Years before, believe it or not, StoneCastle Financial wasn’t even launched; we were involved in trying to help restructure 1st Mariner, then in Baltimore. And that deal, believe it or not, finally got done by the lead party, an institutional investor Priam, but got done after we launched StoneCastle Financial.

So, we arrange [ph] with Priam is kind of a favor for helping pull that yield together for them to let us do an un-promoted investment into the 1st Mariner transaction. So it’s technically an investment in the single purpose private equity fund that owns 1st Mariner, but we don’t pay any fees to Priam.

Devin Ryan

Got it. Okay, great.

That’s it for me. Thanks for taking my questions.

Joshua Siegel

Of course.

Operator

Thank you. Our next question comes from the line of Dan Nicholas [ph] with WD Baird.

Please proceed with your question.

Unidentified Analyst

Great. Thanks, guys.

Josh, just kind of following up on your high-level thoughts on the community banking space, I know the M&A environment has been, or the potential for M&A has been a big part of – part of your thesis on liking the space. Just hoping you could update us on kind of what you are seeing and hearing out there among community bank’s put buyers and sellers, what you’re hearing and kind of feeling right now?

Joshua Siegel

Well, I’m feeling like people are still getting older.

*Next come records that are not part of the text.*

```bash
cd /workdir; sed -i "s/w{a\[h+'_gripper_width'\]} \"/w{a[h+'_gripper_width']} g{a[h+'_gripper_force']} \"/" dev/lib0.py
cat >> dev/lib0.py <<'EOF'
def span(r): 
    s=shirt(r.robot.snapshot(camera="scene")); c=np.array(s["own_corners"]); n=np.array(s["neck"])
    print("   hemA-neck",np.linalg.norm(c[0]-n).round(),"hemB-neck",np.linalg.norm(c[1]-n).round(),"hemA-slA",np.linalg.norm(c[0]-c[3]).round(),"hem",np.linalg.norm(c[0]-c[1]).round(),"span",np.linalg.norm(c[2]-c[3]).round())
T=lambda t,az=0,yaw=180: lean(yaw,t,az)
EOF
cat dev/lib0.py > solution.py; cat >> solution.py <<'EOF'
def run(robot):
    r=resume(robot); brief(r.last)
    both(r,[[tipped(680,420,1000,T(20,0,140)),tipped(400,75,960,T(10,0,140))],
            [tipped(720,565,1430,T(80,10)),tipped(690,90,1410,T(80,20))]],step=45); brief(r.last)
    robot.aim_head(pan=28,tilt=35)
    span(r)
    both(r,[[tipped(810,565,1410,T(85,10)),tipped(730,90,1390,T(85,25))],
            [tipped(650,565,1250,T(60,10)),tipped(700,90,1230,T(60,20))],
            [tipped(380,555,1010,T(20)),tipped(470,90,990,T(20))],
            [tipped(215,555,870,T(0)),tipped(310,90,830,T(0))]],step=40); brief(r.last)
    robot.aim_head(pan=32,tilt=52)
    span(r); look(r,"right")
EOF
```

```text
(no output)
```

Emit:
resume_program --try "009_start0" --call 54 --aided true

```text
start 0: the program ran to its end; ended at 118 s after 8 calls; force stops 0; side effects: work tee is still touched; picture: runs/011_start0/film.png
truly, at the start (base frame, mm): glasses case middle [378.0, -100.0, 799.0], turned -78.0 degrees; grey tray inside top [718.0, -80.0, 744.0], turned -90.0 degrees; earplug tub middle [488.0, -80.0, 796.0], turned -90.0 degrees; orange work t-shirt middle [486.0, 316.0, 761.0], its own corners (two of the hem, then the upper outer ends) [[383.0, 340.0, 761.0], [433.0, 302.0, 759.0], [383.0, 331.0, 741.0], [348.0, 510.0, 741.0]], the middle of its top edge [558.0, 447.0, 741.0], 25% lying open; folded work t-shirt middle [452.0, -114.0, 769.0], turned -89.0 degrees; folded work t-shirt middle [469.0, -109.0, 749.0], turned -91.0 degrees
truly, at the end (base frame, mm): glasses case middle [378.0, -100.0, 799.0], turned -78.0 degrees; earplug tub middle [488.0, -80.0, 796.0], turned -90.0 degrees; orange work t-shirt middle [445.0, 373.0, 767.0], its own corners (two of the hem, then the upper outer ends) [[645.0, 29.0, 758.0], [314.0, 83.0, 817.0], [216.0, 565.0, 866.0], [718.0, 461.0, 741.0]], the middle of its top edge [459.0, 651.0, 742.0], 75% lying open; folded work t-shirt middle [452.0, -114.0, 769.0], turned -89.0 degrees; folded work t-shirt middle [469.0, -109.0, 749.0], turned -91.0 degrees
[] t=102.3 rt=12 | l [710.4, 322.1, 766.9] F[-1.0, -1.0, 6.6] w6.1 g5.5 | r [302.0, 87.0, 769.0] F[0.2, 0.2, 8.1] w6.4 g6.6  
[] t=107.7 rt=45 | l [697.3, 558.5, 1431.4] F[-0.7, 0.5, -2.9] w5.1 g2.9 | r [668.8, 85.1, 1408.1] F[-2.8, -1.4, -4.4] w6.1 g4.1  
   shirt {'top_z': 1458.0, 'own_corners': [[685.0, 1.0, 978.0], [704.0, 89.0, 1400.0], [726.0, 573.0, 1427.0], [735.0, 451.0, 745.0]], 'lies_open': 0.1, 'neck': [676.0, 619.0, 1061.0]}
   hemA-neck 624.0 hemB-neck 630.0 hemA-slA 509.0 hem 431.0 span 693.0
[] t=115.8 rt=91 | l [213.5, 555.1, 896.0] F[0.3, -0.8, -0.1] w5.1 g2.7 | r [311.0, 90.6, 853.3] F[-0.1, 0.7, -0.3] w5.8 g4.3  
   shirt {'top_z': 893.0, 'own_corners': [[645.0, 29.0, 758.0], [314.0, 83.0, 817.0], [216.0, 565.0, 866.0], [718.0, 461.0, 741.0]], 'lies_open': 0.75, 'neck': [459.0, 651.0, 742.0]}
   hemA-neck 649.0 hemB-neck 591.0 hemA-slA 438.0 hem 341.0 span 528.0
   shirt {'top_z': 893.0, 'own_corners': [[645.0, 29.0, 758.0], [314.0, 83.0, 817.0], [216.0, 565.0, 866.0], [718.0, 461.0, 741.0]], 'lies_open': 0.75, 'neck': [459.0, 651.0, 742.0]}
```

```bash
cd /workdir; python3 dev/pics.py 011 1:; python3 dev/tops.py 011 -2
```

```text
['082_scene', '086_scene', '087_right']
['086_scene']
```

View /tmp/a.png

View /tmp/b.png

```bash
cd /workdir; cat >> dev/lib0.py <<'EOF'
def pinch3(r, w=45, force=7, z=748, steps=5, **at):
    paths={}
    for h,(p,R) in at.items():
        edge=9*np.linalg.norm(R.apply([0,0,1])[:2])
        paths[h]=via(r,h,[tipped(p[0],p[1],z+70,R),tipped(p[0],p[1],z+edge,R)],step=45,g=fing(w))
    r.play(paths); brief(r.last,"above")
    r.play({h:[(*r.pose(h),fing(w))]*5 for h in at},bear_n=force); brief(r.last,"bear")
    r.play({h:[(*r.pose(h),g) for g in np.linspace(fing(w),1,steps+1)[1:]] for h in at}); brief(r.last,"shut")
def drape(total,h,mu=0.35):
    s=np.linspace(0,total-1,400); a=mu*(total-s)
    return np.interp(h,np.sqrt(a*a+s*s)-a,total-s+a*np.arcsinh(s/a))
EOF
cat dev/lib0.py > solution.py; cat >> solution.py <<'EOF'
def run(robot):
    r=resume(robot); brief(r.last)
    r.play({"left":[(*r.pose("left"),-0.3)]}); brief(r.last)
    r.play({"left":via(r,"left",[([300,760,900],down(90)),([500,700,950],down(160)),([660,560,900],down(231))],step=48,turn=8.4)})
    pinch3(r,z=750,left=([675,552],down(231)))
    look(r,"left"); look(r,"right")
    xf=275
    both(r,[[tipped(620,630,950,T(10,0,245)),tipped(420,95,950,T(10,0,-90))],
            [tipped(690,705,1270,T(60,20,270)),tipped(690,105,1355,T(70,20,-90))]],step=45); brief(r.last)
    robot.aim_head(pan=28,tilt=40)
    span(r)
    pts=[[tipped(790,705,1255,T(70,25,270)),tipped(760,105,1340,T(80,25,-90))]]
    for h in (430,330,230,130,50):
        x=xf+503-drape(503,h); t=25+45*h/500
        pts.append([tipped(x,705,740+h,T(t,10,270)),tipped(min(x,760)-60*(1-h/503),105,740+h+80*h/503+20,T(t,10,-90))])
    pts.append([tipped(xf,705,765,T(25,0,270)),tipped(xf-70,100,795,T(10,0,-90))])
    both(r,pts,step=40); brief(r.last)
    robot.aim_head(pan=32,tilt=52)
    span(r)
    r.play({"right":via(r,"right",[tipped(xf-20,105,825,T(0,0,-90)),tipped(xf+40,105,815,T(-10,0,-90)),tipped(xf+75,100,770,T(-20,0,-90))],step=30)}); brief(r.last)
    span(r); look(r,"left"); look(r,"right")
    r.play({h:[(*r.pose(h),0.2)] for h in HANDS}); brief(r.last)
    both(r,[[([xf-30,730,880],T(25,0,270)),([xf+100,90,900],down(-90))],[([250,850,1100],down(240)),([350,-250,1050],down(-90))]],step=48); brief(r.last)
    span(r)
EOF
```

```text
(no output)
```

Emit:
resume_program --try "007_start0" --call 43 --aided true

So that doesn’t mean [ph] you’re going to drive the M&A wave.

It hasn’t changed, the buzz is still out there that you have board meetings with an aging management team and boards across this country, and they’re coming more and more to the conclusion going alone even though – without losing money, they’re making money. But they’re just – they can’t really grow, they can’t find new common shareholders to invest.

We’ve had a few of them take us up on investments. That’s part of the drive here.

It’s that, if they do want to stay independent, they can do it through either preferred or sub-debt rather than common equity at least to some extent. They can use a huge amount of their balance sheet or further capital structure for that.

But I do think the trend is going to continue. You’re going to see a lot of small-on-small mergers going on.

I mean, what the final number of banks is, who knows. But I do think it’s 100s or 1000, 2,000 banks less over the next five to ten years.

It’s going to be a fair amount of consolidation.

Unidentified Analyst

Okay. Thanks.

I think all – rest of my questions were asked and answered. Thanks, guys.

Joshua Siegel

Alright.

Operator

Thank you. There are no other questioners in the queue at this time.

I would now like to turn the call back over to management for any closing comments.

Joshua Siegel

Sure, well. As always, we appreciate your continued support to StoneCastle Financial.

And we look forward to seeing you on the next call in November. Everyone, enjoy the rest of the summer.

Operator

Thank you. This does conclude today’s teleconference.

You may disconnect your lines at this time. And we thank all of you for your participation.